L’optique temporelle nous invite à mettre l’accent sur l’urgence. Cependant, toute précipitation, encline à se passer maladroitement de certaines sensibilités réputées aujourd’hui comme clefs-de-voûte à la Résistance congolaise, conduirait à rater le coche. C’est pourquoi nous préconisons, dans cette phase préliminaire, de ratisser le plus large possible. En s’informant suffisamment, en approchant délicatement tout le monde et en veillant à ce qu’aucun incontournable ne soit oublié.

Quant à la teneur de la Convention elle-même, la finalité, d’en sortir avec un Exécutif de combat pour la Libération, devrait orienter les débats, en priorité, vers la politique, la diplomatie, le renseignement et l’armée ou la guerre de Libération. Par politique, ici, il faut entendre le besoin impératif et urgent de cohésion. En milieux congolais, on s’affaiblit facilement par des anathèmes faciles et niaises diabolisations. Pourtant, c’est souvent en plein cœur des « légitimistes » que jaillissent les trahisons les plus insolites, les plus pénalisantes. Qui aurait pu attendre cela d’un Gizenga ? Que dire alors de la coquille vide que représente désormais l'Union pour la Démocratie et le Progrès Social (UDPS) ? Le sort d’un traître à la nation, surtout en temps de guerre, est clairement connu et scellé ! Quant aux bisbilles dans des mouvements politiques, l’expertise occidentale nous instruit à gérer la transhumance. Ici, les médias et l’opinion publique en appui, ce sont les mécanismes structurels internes qui règlent, par couperet, le sort de vagabondage politique. Souvent, la chute est irrémédiable.
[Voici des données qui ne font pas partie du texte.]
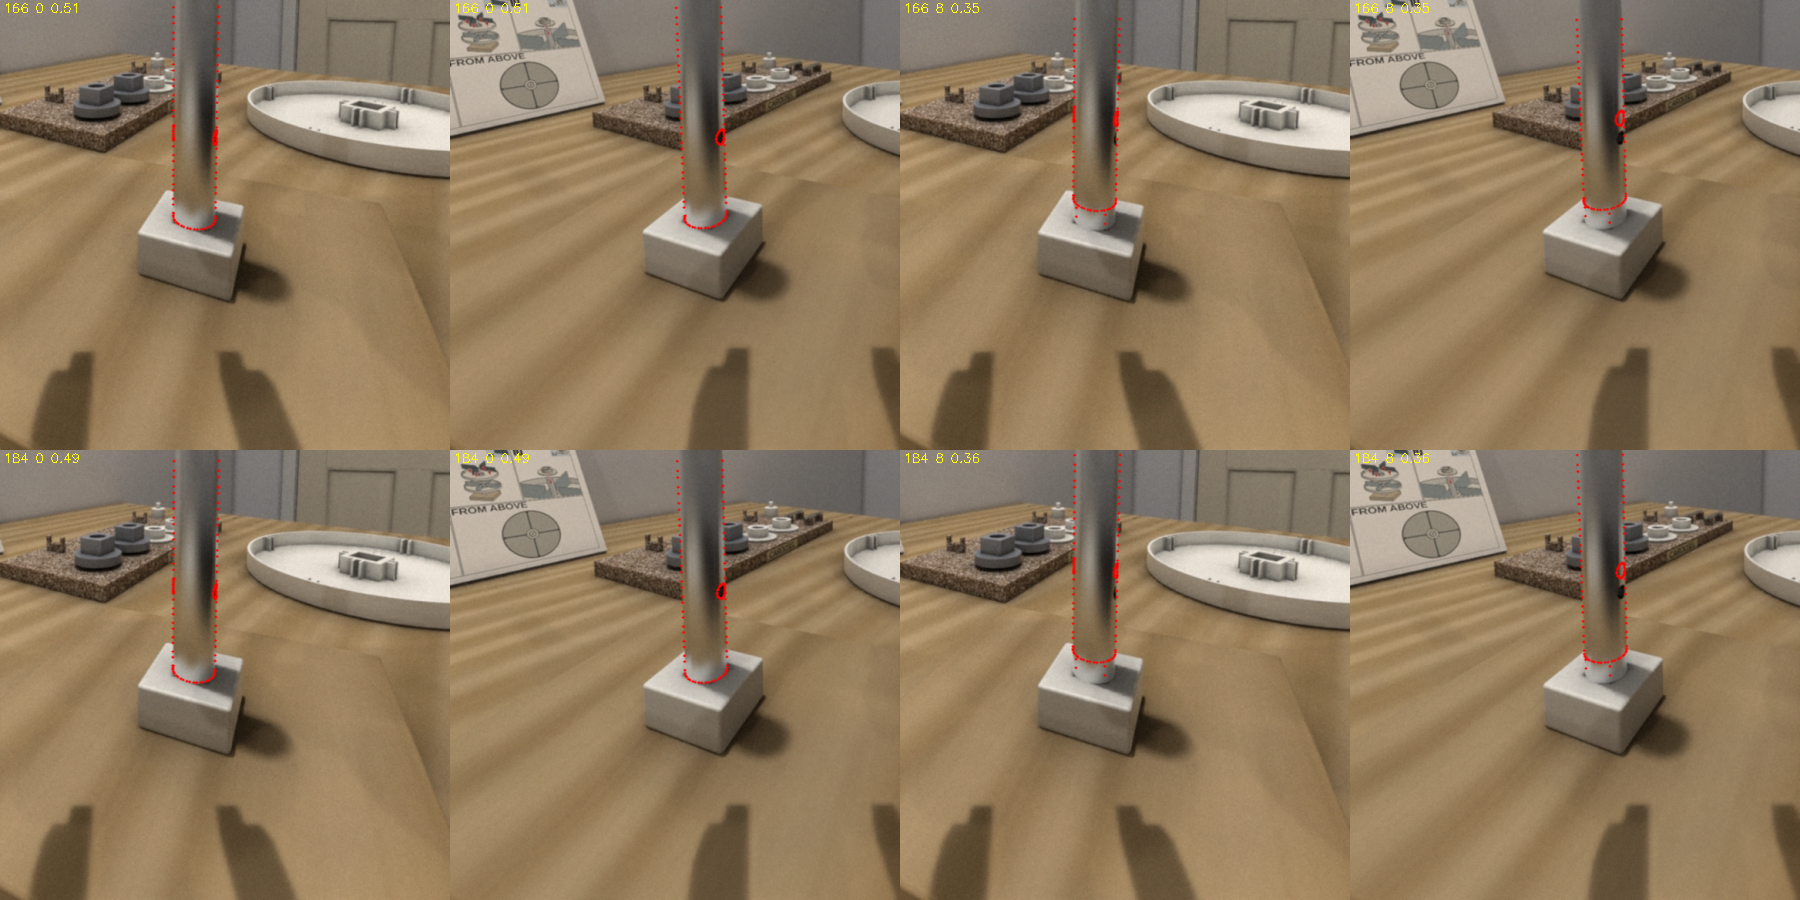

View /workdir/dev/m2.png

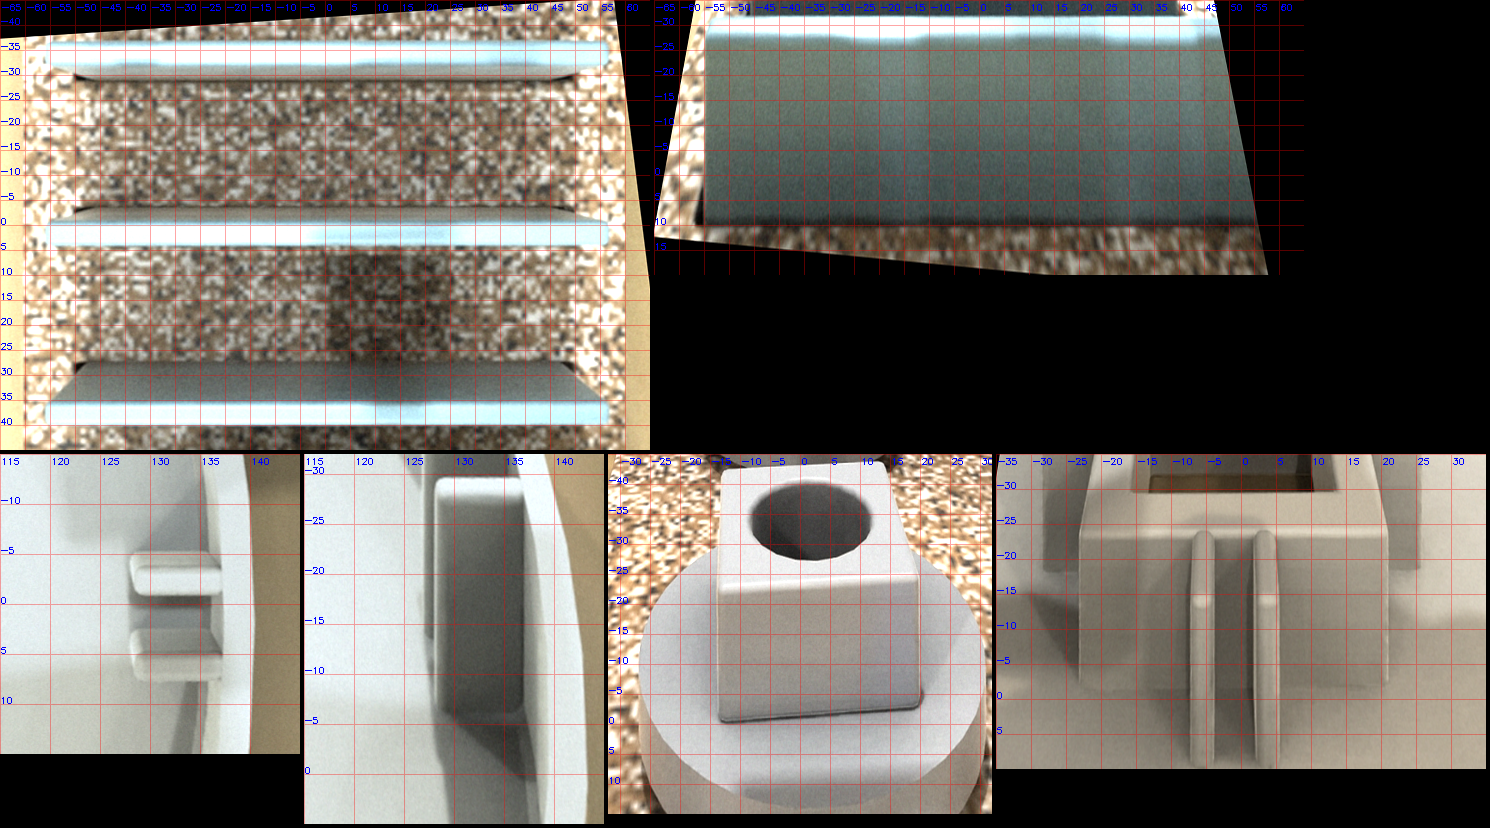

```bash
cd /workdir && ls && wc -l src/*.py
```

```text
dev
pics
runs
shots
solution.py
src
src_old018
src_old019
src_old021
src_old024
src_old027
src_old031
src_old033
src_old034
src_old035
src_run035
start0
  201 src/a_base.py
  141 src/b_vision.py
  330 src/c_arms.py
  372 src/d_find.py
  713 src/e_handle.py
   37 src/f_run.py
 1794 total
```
Nous réservons nos visions et nos orientations sur la diplomatie de combat, sur les services de renseignement et sur la constitution de l’Armée proprement dite de Libération aux confidences à développer pendant les Assises. Par contre, l’ampleur, pressentie de la Convention, devrait être proportionnelle au poids politique escompté de ses résolutions ; c’est-à-dire : opposables à tous. Autrement dit, des décisions assez légitimes pour s’affirmer à tous les niveaux. Comme, par exemple, être à même de décréter la dissolution des institutions actuelles congolaises frappées d’illégitimité, de revendiquer l’accréditation aux réunionsinternationales ou de solliciter, à l’instar de l’Organisation de libération de la Palestine (OLP) à sa naissance ou duDalaï-Lama aujourd’hui, des représentations diplomatiques dans des pays à forte densité de coopération avec le Congo. Pourquoi donc pas de dialogue ! Mais le dialogue, qui s’impose actuellement, c’est entre les forces de la Résistance.

i Créé dans l’ambition de dénoncer viols et massacres perpétrés sur le territoire dans la perspective de les faire définitivement arrêter, le « Groupe Rossy » est aussi une ambition profondément résolue de requérir, par tous les moyens possibles, la Reconnaissance officielle et universelle du Génocide des Congolais.

 

ii Faite le 3 novembre 2019, à Nuremberg (Allemagne), et exigeant, d’une part, un tribunal pénal international pour juger les crimes perpétrés sur le territoire congolais et, d’autre part, la Reconnaissance officielle et universelle du Génocide des Congolais.

 

iii Un minuscule Etat d’à peine cent-trente-deux (132) km2 et de moins d’un million d’habitants.